After practice, which saw Brad Marchand on the ice for the complete morning event, Julien was asked right away if he was going to play the first-round NHL Draft pick. And with typical Julien-ness, he said there would be a few game-time decisions including both Pastrnak and Marchand. The only certainty was that Chris Kelly was definitely not playing in the game against the Pittsburgh Penguins.

After Monday’s practice, Pastrnak was asked about how he was feeling and if he thought he was going to play.

“I’m happy I get this opportunity to come [to Boston],” he told the press crowding in around him. “I don’t know if I will play, but to practice with those guys [the Boston Bruins] is great, so I just try to enjoy it.”

When asked about being told he was being called up, it was perhaps the first time that the media has seen the effervescent forward at a loss for words.

“It was surprising. I’ve never had this before…,” he responded. “I don’t know, I can’t describe it.”

David Pastrnak

David Pastrnak

Of course a call-up does not mean that he will play, but he’s clearly happy to be even given a chance to practice with the team. And if he does play, number 88 will be easy to spot on the ice as his hair flies out from under his helmet and his smile never goes away.

Julien was asked Monday morning what he had heard about Pastrnak’s play in Providence.

“Well he’s improved a lot. Understanding the game, the North American game,” Julien responded. “The way we play here, whether it’s here or Providence, as you know we’re pretty similar.”

Providence Bruins head coach, Bruce Cassidy has no doubt kept the Boston club informed of Pastrnak’s progress. And he’s seen some good things in the young forward’s play.

“He’s a guy that it’s with the puck where he’s gonna make hay,” he told reporters in Providence after the Providence Bruins beat the Portland Pirates back in October. “He’s still a threat every time he’s on the ice and I think he’s building better habits into his game defensively.”

And improving his defensive play is what he says was the biggest adjustment he had to make since coming to North America.

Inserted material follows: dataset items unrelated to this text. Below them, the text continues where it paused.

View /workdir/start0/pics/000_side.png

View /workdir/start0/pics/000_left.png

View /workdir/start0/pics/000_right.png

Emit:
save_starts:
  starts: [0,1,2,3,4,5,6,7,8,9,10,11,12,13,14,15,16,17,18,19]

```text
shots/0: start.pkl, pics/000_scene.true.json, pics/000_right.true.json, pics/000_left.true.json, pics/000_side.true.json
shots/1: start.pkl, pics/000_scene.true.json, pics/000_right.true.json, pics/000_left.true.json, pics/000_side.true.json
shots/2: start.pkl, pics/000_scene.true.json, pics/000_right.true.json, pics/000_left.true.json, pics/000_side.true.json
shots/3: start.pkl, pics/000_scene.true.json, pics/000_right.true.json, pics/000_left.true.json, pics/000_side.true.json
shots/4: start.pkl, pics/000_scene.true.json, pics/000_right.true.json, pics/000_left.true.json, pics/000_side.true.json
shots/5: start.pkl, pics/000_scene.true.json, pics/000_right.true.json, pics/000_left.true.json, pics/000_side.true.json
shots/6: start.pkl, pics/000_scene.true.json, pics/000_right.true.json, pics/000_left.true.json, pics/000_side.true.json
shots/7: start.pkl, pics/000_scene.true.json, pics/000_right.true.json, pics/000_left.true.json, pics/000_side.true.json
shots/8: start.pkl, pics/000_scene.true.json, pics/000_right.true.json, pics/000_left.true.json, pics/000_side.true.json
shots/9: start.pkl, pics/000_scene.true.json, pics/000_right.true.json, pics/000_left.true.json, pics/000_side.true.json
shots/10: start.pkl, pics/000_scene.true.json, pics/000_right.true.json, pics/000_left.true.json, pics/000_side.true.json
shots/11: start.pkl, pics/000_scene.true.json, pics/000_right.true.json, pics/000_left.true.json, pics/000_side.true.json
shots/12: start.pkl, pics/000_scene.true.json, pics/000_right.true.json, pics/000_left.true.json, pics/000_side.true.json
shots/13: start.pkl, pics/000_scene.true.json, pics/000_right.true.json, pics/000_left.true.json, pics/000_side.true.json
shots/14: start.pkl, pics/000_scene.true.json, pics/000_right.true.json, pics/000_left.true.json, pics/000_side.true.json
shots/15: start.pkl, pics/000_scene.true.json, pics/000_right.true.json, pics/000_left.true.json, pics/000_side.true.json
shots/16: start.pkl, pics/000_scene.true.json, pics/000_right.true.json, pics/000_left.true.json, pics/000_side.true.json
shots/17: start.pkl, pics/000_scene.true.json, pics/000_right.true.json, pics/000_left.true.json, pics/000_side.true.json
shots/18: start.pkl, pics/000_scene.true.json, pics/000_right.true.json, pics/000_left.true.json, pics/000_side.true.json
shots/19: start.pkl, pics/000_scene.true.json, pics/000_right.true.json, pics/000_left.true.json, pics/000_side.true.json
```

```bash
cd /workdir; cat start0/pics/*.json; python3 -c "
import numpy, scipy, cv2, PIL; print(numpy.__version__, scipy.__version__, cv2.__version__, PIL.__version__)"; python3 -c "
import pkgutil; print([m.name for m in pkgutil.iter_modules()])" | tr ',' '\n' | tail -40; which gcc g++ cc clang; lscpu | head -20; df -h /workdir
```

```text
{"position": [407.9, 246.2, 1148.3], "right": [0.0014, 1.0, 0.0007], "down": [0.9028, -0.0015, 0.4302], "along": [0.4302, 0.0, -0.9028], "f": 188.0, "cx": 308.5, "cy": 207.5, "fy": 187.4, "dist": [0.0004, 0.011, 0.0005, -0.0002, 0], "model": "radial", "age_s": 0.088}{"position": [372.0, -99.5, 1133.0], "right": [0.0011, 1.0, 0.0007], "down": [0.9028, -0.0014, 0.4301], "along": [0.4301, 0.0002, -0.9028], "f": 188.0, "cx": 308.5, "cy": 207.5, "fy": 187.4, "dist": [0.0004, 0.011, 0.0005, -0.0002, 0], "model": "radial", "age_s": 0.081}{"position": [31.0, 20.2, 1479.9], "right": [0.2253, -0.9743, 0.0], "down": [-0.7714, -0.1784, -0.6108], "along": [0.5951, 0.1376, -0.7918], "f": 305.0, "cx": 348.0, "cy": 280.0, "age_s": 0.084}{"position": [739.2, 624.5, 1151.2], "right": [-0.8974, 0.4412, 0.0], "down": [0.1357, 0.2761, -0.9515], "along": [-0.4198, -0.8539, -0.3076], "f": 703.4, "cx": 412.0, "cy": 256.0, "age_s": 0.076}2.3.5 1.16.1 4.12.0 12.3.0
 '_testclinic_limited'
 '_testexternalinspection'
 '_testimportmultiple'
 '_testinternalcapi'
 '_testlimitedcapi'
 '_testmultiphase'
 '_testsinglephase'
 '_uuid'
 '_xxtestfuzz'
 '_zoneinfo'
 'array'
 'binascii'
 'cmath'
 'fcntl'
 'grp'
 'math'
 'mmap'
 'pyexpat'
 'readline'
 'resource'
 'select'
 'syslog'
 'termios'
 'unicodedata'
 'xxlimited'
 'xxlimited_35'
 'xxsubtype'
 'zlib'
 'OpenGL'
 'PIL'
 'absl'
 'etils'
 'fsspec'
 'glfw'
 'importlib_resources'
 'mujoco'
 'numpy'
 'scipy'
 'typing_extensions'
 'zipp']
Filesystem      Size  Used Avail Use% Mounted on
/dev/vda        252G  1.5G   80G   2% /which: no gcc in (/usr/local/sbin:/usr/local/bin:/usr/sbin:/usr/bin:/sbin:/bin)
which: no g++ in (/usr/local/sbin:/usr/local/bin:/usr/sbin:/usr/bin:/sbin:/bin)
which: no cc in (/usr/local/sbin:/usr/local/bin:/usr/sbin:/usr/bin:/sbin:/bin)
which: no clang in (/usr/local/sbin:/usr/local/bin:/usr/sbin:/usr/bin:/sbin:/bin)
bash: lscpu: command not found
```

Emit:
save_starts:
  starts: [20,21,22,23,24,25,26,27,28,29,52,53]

“[I’ve had] to improve my defensive zone and get [simpler],” he responded when asked about the transition to the North American game. “Sometimes you can’t always make a play, so sometimes just take it easy.”

Whether he plays on Monday against the Penguins or not, he continues to be alert and soak in every experience so he can grow as a hockey player. And the Boston Bruins have to be excited about his attitude in addition to his skill.

A family historian by profession, Rhonda R. McClure has loved hockey since she was a child in New Hampshire. Any opportunity to combine her love of writing, hockey and research is something she looks forward to with much enthusiasm. She's been accused of seeking out shinny games when there are no other hockey events taking place. She is a member of the Society for International Hockey Research. Follow her on Twitter at @HockeyMaven1917.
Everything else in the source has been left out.